Marco Berger : l’amoureux des lieux et des visages
À l’occasion de l’édition 2019 du Festival Chéries-chéris, notre rédacteur Hugo Bouillaud nous avait fait part du tourbillon d’émotions ressenti au visionnage du dernier film de Marco Berger, Le colocataire, (en VO Un rubio). Ce film d’amour, porté par deux comédiens au jeu à fleur de peau (Gaston Re, lauréat du prix d’interprétation de Chéries-chéris, et Alfonso Barón), l’avait non seulement ému, mais avait aussi dérouté ses attentes de spectateur aficionado de Marco Berger. En effet, si la recette des films du cinéaste argentin s’avère toujours efficace, celle-ci reste sensiblement la même d’un film à l’autre. Pourtant, dans son dernier film, Marco Berger a osé chambouler ses propres codes en nous racontant ce qu’il se passe au-delà du jeu de séduction.

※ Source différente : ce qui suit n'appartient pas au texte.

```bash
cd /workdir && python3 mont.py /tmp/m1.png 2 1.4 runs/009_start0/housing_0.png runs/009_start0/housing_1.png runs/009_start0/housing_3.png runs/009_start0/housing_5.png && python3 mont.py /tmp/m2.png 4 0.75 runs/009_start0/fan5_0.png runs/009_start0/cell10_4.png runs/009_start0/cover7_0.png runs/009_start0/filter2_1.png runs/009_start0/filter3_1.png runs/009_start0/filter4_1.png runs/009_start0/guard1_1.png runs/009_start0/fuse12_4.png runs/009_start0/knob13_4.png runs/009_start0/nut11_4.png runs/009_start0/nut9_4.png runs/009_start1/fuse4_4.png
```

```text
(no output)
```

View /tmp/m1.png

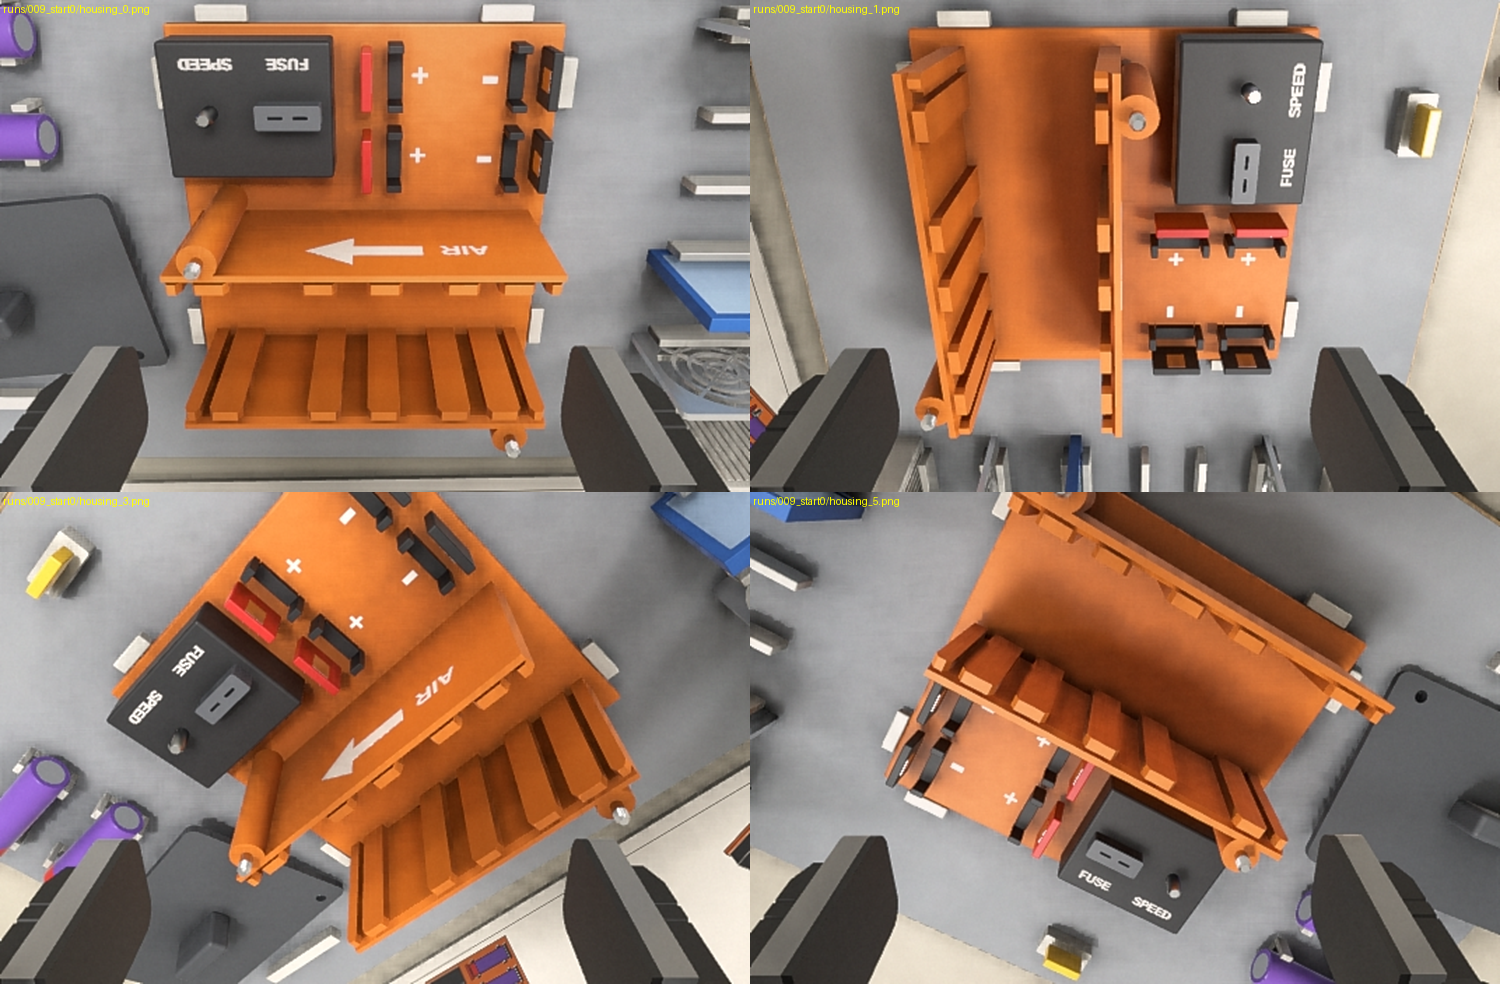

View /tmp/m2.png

Rencontre avec cette valeur sûre (déjà huit longs-métrages au compteur !) du cinéma LGBT.
Avec Un rubio, vous allez plus loin dans ce que vous montrez des relations humaines : vous mettez en scène la tension sexuelle, mais aussi l’amour et les problèmes qui vont avec, quitte à ce que le propos soit plus amer que dans vos précédents films…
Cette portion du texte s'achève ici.